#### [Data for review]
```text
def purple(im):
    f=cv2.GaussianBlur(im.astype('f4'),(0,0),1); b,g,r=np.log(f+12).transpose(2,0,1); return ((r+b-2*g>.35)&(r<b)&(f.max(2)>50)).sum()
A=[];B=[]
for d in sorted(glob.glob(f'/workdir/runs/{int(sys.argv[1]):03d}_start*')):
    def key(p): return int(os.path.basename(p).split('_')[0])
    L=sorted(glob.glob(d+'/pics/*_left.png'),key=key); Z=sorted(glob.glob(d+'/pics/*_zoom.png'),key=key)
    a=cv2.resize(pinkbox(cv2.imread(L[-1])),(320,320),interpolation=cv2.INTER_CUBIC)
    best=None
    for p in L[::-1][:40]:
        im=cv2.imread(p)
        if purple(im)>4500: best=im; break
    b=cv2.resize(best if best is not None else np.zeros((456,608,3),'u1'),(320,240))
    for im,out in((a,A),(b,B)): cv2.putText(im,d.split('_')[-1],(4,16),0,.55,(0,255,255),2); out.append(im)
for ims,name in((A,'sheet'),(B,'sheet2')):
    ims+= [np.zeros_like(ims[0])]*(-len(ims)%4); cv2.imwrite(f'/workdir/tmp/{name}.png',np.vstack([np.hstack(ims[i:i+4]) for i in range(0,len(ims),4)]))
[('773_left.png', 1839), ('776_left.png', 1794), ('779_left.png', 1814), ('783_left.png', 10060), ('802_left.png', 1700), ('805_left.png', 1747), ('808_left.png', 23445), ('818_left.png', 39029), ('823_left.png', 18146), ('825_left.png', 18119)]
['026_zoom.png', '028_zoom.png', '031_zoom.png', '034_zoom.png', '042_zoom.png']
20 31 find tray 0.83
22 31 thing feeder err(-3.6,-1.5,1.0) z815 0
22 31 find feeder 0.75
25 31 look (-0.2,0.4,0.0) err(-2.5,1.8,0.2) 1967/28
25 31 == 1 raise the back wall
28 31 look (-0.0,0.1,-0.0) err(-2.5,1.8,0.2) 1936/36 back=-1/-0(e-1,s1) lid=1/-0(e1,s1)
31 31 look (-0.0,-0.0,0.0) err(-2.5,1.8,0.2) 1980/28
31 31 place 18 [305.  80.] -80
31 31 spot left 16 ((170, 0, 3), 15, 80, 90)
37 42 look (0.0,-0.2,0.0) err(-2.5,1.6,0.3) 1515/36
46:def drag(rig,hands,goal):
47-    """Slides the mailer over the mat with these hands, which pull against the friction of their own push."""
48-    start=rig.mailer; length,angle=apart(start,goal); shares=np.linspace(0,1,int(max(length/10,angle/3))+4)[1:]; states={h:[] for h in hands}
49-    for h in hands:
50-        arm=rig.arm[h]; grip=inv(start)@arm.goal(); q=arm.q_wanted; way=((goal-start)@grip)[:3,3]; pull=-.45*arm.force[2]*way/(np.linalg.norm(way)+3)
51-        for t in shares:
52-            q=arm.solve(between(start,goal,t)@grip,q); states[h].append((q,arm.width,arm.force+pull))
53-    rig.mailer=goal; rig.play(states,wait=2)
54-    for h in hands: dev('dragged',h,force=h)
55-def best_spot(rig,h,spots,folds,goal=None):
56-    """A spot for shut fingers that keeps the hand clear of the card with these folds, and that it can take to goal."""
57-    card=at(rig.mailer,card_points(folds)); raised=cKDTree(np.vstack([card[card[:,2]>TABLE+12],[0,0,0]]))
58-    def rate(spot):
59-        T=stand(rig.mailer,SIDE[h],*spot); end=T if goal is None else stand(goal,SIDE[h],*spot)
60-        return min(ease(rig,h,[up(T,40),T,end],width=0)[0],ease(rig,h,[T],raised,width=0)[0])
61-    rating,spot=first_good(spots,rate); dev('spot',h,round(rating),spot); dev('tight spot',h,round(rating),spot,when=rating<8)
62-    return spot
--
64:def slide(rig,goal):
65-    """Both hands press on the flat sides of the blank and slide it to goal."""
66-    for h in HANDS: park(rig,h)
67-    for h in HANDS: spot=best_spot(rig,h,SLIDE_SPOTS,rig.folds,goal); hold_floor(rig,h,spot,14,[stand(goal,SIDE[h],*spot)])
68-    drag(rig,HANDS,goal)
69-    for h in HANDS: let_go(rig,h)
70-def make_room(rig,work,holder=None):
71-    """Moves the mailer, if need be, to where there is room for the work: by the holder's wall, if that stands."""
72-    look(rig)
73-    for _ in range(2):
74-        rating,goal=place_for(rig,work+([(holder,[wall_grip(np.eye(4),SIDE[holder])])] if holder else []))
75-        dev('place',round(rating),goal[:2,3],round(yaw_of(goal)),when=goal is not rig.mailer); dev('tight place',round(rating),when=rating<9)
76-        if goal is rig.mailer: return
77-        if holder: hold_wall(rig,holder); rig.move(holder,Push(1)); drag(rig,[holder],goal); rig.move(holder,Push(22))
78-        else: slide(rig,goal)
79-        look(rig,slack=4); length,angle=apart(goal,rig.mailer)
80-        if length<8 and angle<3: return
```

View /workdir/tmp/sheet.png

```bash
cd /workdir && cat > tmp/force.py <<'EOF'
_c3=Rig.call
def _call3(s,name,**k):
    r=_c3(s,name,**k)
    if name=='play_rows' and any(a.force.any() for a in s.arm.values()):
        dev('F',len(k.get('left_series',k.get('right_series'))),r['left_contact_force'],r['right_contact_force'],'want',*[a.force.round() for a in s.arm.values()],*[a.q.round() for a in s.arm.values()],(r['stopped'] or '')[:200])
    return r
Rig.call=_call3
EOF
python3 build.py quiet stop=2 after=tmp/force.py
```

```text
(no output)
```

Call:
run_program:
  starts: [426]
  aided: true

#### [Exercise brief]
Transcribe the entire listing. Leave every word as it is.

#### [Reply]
```text
def purple(im):
    f=cv2.GaussianBlur(im.astype('f4'),(0,0),1); b,g,r=np.log(f+12).transpose(2,0,1); return ((r+b-2*g>.35)&(r<b)&(f.max(2)>50)).sum()
A=[];B=[]
for d in sorted(glob.glob(f'/workdir/runs/{int(sys.argv[1]):03d}_start*')):
    def key(p): return int(os.path.basename(p).split('_')[0])
    L=sorted(glob.glob(d+'/pics/*_left.png'),key=key); Z=sorted(glob.glob(d+'/pics/*_zoom.png'),key=key)
    a=cv2.resize(pinkbox(cv2.imread(L[-1])),(320,320),interpolation=cv2.INTER_CUBIC)
    best=None
    for p in L[::-1][:40]:
        im=cv2.imread(p)
        if purple(im)>4500: best=im; break
    b=cv2.resize(best if best is not None else np.zeros((456,608,3),'u1'),(320,240))
    for im,out in((a,A),(b,B)): cv2.putText(im,d.split('_')[-1],(4,16),0,.55,(0,255,255),2); out.append(im)
for ims,name in((A,'sheet'),(B,'sheet2')):
    ims+= [np.zeros_like(ims[0])]*(-len(ims)%4); cv2.imwrite(f'/workdir/tmp/{name}.png',np.vstack([np.hstack(ims[i:i+4]) for i in range(0,len(ims),4)]))
[('773_left.png', 1839), ('776_left.png', 1794), ('779_left.png', 1814), ('783_left.png', 10060), ('802_left.png', 1700), ('805_left.png', 1747), ('808_left.png', 23445), ('818_left.png', 39029), ('823_left.png', 18146), ('825_left.png', 18119)]
['026_zoom.png', '028_zoom.png', '031_zoom.png', '034_zoom.png', '042_zoom.png']
20 31 find tray 0.83
22 31 thing feeder err(-3.6,-1.5,1.0) z815 0
22 31 find feeder 0.75
25 31 look (-0.2,0.4,0.0) err(-2.5,1.8,0.2) 1967/28
25 31 == 1 raise the back wall
28 31 look (-0.0,0.1,-0.0) err(-2.5,1.8,0.2) 1936/36 back=-1/-0(e-1,s1) lid=1/-0(e1,s1)
31 31 look (-0.0,-0.0,0.0) err(-2.5,1.8,0.2) 1980/28
31 31 place 18 [305.  80.] -80
31 31 spot left 16 ((170, 0, 3), 15, 80, 90)
37 42 look (0.0,-0.2,0.0) err(-2.5,1.6,0.3) 1515/36
46:def drag(rig,hands,goal):
47-    """Slides the mailer over the mat with these hands, which pull against the friction of their own push."""
48-    start=rig.mailer; length,angle=apart(start,goal); shares=np.linspace(0,1,int(max(length/10,angle/3))+4)[1:]; states={h:[] for h in hands}
49-    for h in hands:
50-        arm=rig.arm[h]; grip=inv(start)@arm.goal(); q=arm.q_wanted; way=((goal-start)@grip)[:3,3]; pull=-.45*arm.force[2]*way/(np.linalg.norm(way)+3)
51-        for t in shares:
52-            q=arm.solve(between(start,goal,t)@grip,q); states[h].append((q,arm.width,arm.force+pull))
53-    rig.mailer=goal; rig.play(states,wait=2)
54-    for h in hands: dev('dragged',h,force=h)
55-def best_spot(rig,h,spots,folds,goal=None):
56-    """A spot for shut fingers that keeps the hand clear of the card with these folds, and that it can take to goal."""
57-    card=at(rig.mailer,card_points(folds)); raised=cKDTree(np.vstack([card[card[:,2]>TABLE+12],[0,0,0]]))
58-    def rate(spot):
59-        T=stand(rig.mailer,SIDE[h],*spot); end=T if goal is None else stand(goal,SIDE[h],*spot)
60-        return min(ease(rig,h,[up(T,40),T,end],width=0)[0],ease(rig,h,[T],raised,width=0)[0])
61-    rating,spot=first_good(spots,rate); dev('spot',h,round(rating),spot); dev('tight spot',h,round(rating),spot,when=rating<8)
62-    return spot
--
64:def slide(rig,goal):
65-    """Both hands press on the flat sides of the blank and slide it to goal."""
66-    for h in HANDS: park(rig,h)
67-    for h in HANDS: spot=best_spot(rig,h,SLIDE_SPOTS,rig.folds,goal); hold_floor(rig,h,spot,14,[stand(goal,SIDE[h],*spot)])
68-    drag(rig,HANDS,goal)
69-    for h in HANDS: let_go(rig,h)
70-def make_room(rig,work,holder=None):
71-    """Moves the mailer, if need be, to where there is room for the work: by the holder's wall, if that stands."""
72-    look(rig)
73-    for _ in range(2):
74-        rating,goal=place_for(rig,work+([(holder,[wall_grip(np.eye(4),SIDE[holder])])] if holder else []))
75-        dev('place',round(rating),goal[:2,3],round(yaw_of(goal)),when=goal is not rig.mailer); dev('tight place',round(rating),when=rating<9)
76-        if goal is rig.mailer: return
77-        if holder: hold_wall(rig,holder); rig.move(holder,Push(1)); drag(rig,[holder],goal); rig.move(holder,Push(22))
78-        else: slide(rig,goal)
79-        look(rig,slack=4); length,angle=apart(goal,rig.mailer)
80-        if length<8 and angle<3: return
```

View /workdir/tmp/sheet.png

```bash
cd /workdir && cat > tmp/force.py <<'EOF'
_c3=Rig.call
def _call3(s,name,**k):
    r=_c3(s,name,**k)
    if name=='play_rows' and any(a.force.any() for a in s.arm.values()):
        dev('F',len(k.get('left_series',k.get('right_series'))),r['left_contact_force'],r['right_contact_force'],'want',*[a.force.round() for a in s.arm.values()],*[a.q.round() for a in s.arm.values()],(r['stopped'] or '')[:200])
    return r
Rig.call=_call3
EOF
python3 build.py quiet stop=2 after=tmp/force.py
```

```text
(no output)
```

Call:
run_program:
  starts: [426]
  aided: true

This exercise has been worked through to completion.